(RxWiki News) The heart transplant waiting list isn't short, and if anything, only continues to grow. So doctors have taken another route. They've found a method for screening previously rejected hearts that would deem viable ones suitable for transplant.
The hearts that were previously turned down for transplantation were mostly due to the age of the donor or risk factors for problems such as coronary heart disease. However, researchers have found that pharmacological stress echocardiography can detect which of those previously rejected hearts may be suitable for transplantation.
Commonly called a stress echo, the inexpensive imaging test detects blockages in the heart's arteries or bypasses and also provides information regarding the heart muscle and circulation to the heart.
"Ask your cardiologist about treatment options for heart failure."
Tonino Bombardini, MD, lead researcher and the scientific coordinator of the Aged Donor Heart Rescue by Stress Echo (ADONHERS) Project from Italy, noted that every year in Europe about 4,500 donated hearts go unused even though there is a severe donor organ shortage. In part this is because the average age of organ donors has increased, and because the proposed donor may have died from a stroke.
Dr. Bombardini said that many of those rejected hearts could be used if confidence that the transplants would be successful was increased.
Heart transplants are most commonly offered to patients with end-stage heart failure. Some patients may receive an implanted mechanical pump while they await a transplant.

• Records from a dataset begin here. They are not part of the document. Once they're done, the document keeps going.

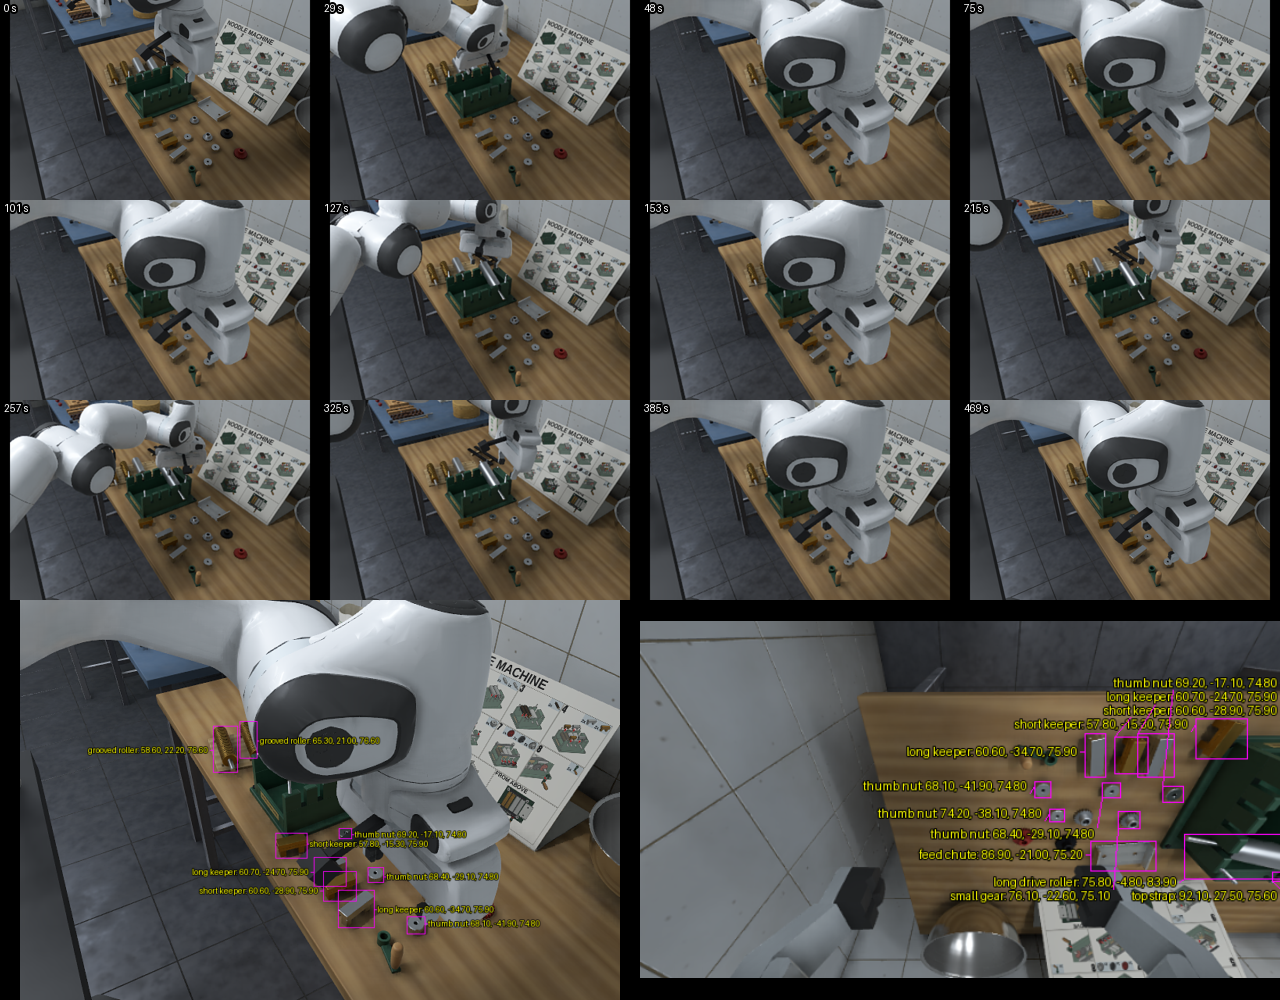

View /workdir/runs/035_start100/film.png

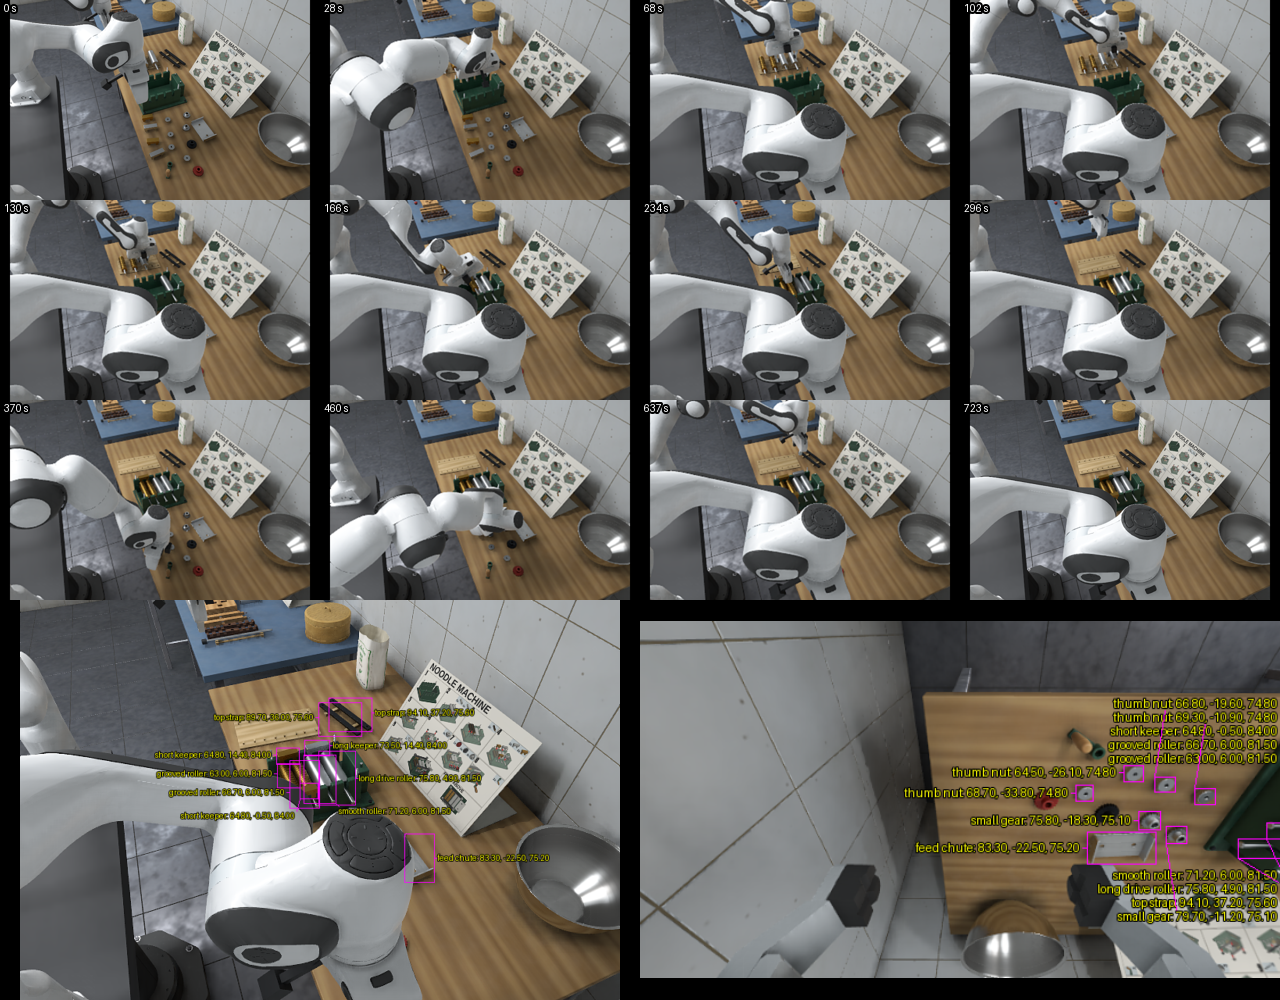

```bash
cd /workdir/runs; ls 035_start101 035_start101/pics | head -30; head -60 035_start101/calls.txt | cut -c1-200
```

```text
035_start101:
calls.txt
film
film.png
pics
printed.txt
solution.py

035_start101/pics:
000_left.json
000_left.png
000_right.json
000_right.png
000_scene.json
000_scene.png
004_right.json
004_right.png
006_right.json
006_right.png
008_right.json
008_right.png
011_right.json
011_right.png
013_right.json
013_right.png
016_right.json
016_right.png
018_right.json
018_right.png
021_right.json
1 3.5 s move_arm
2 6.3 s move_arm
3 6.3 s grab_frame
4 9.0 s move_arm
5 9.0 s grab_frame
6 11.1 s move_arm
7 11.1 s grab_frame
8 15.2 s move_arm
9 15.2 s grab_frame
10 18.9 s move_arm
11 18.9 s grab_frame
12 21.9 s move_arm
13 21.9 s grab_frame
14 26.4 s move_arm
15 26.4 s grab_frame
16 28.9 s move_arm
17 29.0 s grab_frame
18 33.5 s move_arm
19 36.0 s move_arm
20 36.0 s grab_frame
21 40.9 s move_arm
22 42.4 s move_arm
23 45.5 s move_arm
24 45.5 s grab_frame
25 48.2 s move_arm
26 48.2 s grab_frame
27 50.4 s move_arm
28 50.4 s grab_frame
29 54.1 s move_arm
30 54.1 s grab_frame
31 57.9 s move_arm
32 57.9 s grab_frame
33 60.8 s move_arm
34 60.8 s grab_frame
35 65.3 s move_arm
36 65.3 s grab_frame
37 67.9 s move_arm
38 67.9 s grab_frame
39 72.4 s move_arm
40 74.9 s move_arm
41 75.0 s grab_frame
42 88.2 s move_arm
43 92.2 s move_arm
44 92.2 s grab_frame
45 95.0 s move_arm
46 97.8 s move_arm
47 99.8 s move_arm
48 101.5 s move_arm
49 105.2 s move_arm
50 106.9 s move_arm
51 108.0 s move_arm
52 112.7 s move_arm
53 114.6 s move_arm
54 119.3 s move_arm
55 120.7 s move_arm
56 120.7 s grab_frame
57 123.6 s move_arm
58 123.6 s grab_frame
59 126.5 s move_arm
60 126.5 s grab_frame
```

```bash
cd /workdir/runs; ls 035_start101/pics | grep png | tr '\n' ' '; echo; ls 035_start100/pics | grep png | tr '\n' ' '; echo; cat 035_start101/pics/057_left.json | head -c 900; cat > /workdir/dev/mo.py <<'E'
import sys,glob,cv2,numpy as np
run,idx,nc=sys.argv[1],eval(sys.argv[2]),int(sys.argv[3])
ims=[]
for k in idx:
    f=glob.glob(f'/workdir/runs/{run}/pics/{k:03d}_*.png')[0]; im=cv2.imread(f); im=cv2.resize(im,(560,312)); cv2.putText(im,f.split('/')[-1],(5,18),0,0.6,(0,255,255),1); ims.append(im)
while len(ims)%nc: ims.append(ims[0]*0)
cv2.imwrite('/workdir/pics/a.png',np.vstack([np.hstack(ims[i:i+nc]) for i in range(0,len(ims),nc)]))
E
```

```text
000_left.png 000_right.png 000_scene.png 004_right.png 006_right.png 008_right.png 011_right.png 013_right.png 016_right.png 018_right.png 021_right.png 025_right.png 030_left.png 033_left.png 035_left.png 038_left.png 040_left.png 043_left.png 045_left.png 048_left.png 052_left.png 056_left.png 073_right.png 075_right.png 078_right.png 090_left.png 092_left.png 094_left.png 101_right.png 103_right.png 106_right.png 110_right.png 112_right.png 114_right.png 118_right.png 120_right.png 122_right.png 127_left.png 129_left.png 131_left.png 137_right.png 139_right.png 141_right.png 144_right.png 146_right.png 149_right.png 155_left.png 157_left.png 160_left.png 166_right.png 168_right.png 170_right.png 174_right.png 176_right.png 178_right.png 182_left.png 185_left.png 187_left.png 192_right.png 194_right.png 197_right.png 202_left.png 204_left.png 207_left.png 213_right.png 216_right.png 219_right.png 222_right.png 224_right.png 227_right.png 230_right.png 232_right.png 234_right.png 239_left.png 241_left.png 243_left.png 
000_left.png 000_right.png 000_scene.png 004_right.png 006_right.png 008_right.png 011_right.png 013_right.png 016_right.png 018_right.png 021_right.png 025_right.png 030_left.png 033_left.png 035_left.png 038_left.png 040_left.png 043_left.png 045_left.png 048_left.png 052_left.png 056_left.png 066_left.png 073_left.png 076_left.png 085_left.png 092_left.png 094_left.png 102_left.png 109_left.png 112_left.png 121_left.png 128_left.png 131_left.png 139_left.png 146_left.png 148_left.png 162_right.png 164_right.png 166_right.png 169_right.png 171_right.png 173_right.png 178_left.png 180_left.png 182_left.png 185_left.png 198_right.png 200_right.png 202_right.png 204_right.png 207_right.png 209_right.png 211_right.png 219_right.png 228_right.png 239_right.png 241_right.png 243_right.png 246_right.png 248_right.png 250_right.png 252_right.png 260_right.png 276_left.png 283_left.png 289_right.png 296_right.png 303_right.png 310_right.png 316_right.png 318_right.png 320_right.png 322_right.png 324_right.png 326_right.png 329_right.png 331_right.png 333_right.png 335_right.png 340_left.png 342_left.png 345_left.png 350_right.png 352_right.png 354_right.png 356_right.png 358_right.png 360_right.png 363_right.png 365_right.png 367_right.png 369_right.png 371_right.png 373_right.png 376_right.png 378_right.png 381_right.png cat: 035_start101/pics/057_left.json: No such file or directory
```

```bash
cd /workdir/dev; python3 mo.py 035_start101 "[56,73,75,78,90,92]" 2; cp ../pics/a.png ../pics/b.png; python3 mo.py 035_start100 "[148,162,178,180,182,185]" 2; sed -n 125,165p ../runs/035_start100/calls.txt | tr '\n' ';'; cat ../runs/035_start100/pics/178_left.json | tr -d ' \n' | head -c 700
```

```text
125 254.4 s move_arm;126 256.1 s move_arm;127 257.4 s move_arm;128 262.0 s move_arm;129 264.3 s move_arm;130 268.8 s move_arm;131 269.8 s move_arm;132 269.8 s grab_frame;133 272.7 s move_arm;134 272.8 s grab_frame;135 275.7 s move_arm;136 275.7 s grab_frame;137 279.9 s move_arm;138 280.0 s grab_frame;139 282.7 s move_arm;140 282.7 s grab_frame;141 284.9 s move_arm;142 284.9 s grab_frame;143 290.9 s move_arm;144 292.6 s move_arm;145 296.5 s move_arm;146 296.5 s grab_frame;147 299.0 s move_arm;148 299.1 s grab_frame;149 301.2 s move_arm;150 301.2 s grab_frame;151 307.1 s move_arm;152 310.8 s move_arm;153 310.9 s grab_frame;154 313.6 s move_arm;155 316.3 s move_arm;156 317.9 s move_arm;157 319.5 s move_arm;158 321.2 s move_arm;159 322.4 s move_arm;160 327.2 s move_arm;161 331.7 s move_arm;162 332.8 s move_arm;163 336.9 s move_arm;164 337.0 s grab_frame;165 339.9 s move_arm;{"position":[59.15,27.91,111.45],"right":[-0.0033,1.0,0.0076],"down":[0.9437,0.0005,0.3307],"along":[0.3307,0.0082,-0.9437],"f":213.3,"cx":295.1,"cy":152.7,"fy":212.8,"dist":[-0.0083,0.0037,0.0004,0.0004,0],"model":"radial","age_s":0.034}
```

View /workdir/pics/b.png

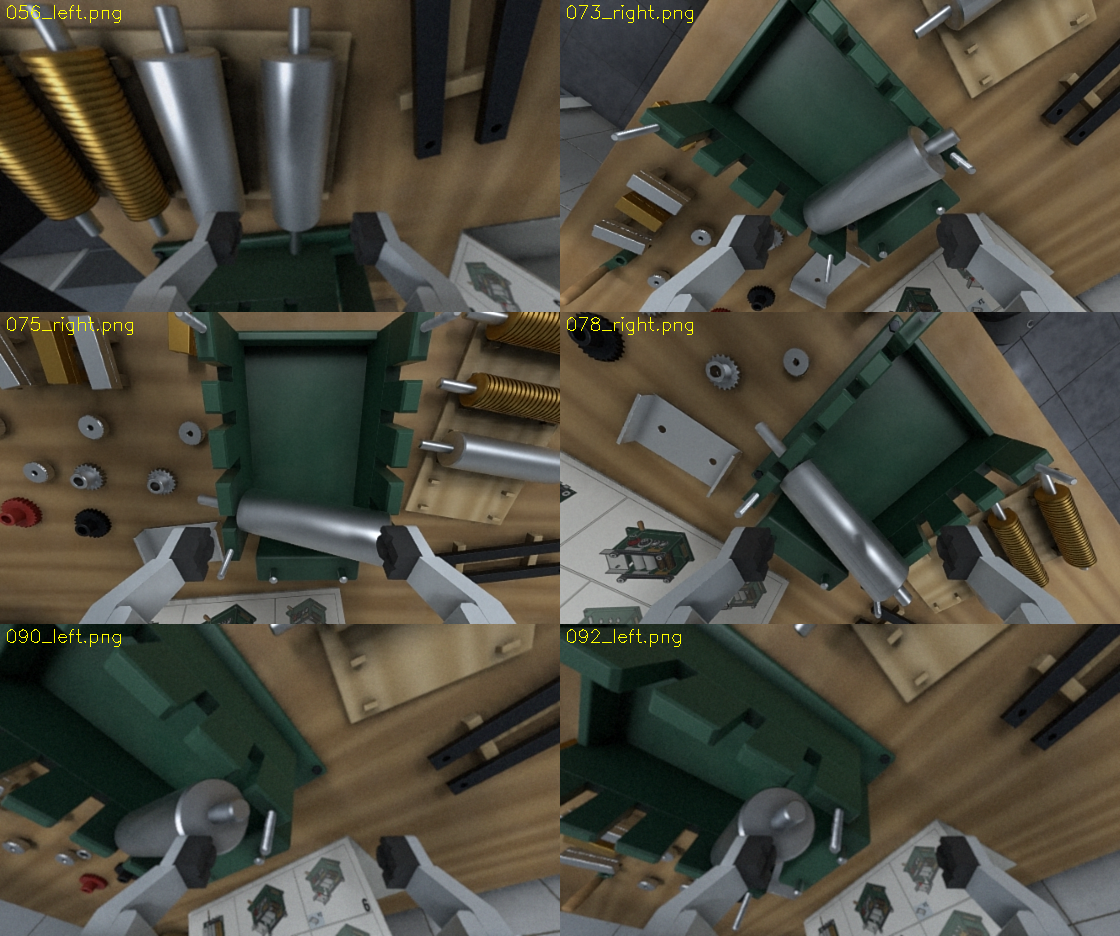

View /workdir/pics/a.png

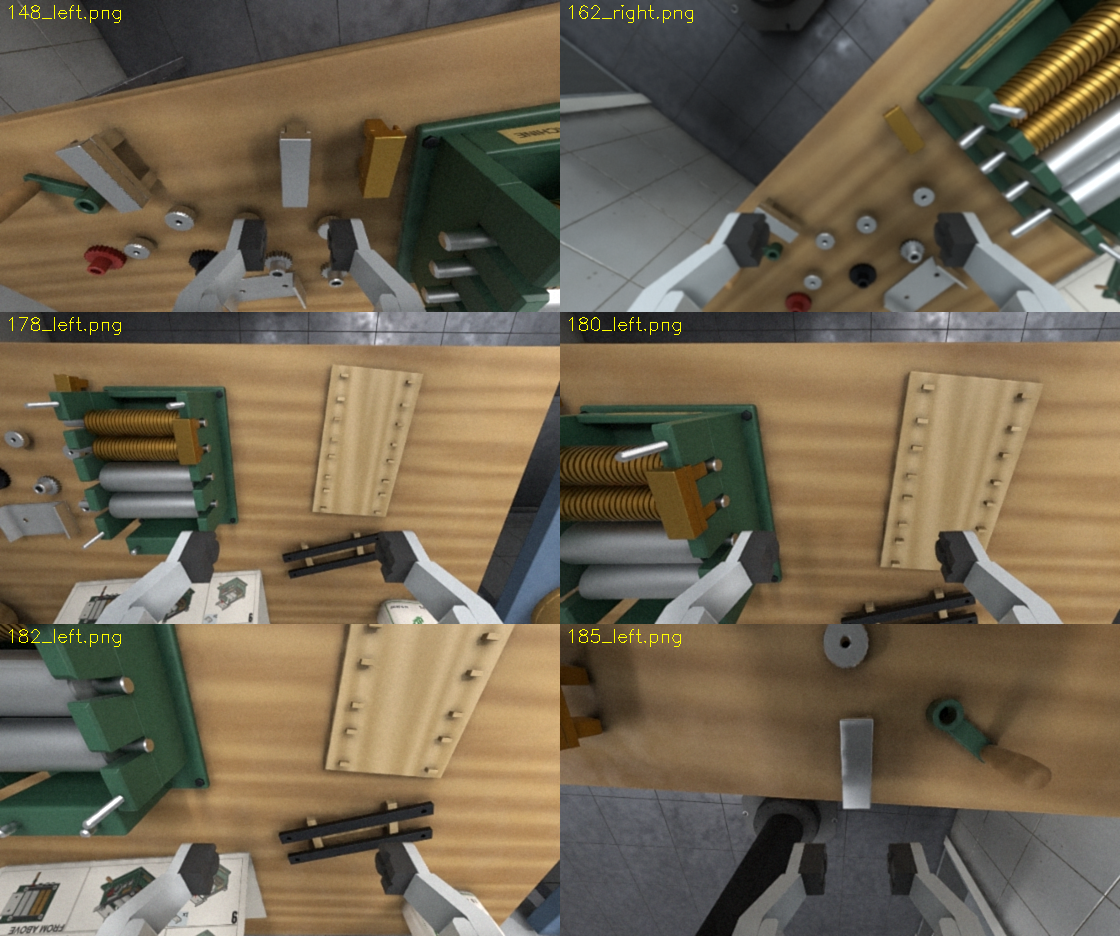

Criteria has been expanded to include donor hearts over the age of 55, yet doctors are still hesitant to use them.
"The use of stress echocardiography to select hearts ‘too good to die’ may be a possible approach to resolving the mismatch between organ supply and demand,” said Dr. Bombardini.
During the ADONHERS Project, researchers investigated 66 candidate donor hearts which previously would not have been considered because of age or risk factors between 2005 and 2012. The average donor age was 55.
Researchers considered 47 of the hearts eligible for transplantation, and performed dipyridamole stress echocardiography on 44 to search for coronary artery disease or heart muscle abnormalities. The other three hearts underwent dobutamine stress echocardiography. Dipyridamole is a medication that prevents blood clots, while dobutamine is a heart failure drug.
The testing revealed that 35 did not have heart disease and were eligible for transplantation. For six of those hearts, a matching recipient could not be found. However, a cardiac autopsy confirmed that the hearts were free of significant coronary artery disease or heart muscle abnormalities.
The other 29 hearts were successfully transplanted in emergency patients. After one month, 26 of the patients had normal heart structure and function as assessed by several tests including angiography. However, three of the patients were found to have minor single vessel disease. After 27 months, 26 patients were still alive.
Dr. Bombardini said the findings support shifting the donor age cut-off upward to 65 if a stress echo screening determines that the donor heart is healthy.
“Pharmacological stress echo is already an established technique that is used to assess and risk stratify patients with known or suspected coronary artery disease," said Dr. Bombardini.
"We have shown that it can also be used to identify hearts suitable for transplantation that would previously have been unused. This requires cardiologists with experience of stress echo and ideally a second opinion from a cardiologist in a core lab (using tele-echocardiography), who can give the green light for donation.”
The study was recently presented at EUROECHO and other Imaging Modalities 2012, the annual meeting of the European Association of Cardiovascular Imaging, a registered branch of the European Society of Cardiology, in Athens, Greece.